Vinita Electric Company Learned Much From 2007 Ice Storm
VINITA, Oklahoma - Electric utilities are getting ready for what could be a rough couple of days.
One of them is the Northeast Oklahoma Electric Cooperative in Vinita, which says with each storm they learn something new.
The Northeast Oklahoma Electric co-op dispatch is something they didn't have back in 2007. But now, with extra dispatchers and a wall of monitors, they can better respond to outages.
Right now the monitors show no outages, but with the continued threat of a severe ice storm, that probably won't be the case for long.
Electric crews from the Northeast Oklahoma Electric Cooperative are stationed all around Craig, Delaware, Mayes and Ottawa counties - about 38,000 customers risk losing power if the ice storm is as bad as anticipated.

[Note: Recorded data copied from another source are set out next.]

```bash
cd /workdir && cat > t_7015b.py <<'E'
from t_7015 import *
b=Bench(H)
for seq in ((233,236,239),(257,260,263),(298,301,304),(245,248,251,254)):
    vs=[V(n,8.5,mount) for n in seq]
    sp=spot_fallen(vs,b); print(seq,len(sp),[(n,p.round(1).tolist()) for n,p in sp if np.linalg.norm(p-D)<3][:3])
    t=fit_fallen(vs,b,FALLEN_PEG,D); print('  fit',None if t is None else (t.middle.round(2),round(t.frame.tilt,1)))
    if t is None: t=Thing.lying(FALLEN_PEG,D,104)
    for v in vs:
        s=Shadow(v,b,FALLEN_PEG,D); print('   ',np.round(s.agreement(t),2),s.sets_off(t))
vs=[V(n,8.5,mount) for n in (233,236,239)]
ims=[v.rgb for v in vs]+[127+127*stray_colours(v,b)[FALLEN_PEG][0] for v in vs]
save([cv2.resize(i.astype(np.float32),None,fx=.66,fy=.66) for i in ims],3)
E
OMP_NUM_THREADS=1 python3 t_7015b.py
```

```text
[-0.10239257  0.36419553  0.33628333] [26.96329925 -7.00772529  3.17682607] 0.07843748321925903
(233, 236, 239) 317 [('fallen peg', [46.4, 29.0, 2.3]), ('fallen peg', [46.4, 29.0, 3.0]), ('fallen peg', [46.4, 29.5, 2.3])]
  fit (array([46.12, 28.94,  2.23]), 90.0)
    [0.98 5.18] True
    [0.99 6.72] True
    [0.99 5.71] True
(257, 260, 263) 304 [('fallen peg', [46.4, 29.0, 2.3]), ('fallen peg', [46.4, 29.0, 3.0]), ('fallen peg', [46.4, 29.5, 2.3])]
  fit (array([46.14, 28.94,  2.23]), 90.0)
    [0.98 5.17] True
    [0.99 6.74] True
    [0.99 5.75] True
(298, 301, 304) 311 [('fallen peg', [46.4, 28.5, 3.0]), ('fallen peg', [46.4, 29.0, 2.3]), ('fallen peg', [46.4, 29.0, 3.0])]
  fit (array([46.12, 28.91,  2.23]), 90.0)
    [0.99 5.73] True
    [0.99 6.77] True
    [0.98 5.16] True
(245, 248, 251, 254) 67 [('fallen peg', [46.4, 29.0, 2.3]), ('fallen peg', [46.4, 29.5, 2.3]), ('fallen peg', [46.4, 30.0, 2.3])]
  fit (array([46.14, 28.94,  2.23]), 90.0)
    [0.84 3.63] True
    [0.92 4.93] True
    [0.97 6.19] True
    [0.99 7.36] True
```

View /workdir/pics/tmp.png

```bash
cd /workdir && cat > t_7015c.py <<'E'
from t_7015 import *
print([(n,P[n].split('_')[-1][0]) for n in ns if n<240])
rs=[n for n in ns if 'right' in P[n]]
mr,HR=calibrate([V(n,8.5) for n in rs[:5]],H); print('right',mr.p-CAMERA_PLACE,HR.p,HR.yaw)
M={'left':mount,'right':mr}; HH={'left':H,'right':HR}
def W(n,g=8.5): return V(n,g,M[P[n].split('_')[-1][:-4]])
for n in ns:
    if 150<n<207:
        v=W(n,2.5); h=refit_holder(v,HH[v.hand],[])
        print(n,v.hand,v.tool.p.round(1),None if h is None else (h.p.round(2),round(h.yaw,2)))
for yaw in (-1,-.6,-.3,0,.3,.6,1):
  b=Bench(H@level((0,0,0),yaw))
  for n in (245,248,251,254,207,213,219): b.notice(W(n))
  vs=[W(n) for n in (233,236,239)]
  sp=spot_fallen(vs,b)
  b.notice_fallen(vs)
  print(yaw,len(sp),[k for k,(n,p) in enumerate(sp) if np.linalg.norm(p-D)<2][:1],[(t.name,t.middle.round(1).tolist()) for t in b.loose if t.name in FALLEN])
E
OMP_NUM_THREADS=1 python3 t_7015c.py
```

"Unfortunately, we can't read Mother Nature’s mind, so we're not quite sure what the weather will be for this area. We just have to be as prepared as we can," said Cindy Hefner with Northeast Electric Co-operative.
In 2007, Hefner said many customers were hit hard and lost power - in some cases for three weeks.
“Every storm is different and you can always learn from each storm," she said.
Over the last 10 years, the coop upgraded the monitoring system. Now, dispatchers can look at one big screen and see the outages and crews thanks to a digital meter system that automatically reports outages.
They've also bought new equipment that allows them to get into any brush-filled areas crews come across.
And all year, crews perform maintenance and upgrade work.
Hefner said, "We've installed taller poles, bigger poles around in diameter and also shorten the span of wire between the poles and, of course, that gives strength to the system and allows fewer outages."
Hefner said the upgrades are able to withstand a bit more, but the amount of ice is the main factor.
"If you get three inches of ice, you know, the system is coming down, it just can't stand up to certain conditions," she said.
Electric crews across the state, not just the rural ones, already have people on standby and plan to bring in additional crews.
But, the people here say if they have to they are ready to stay through it all.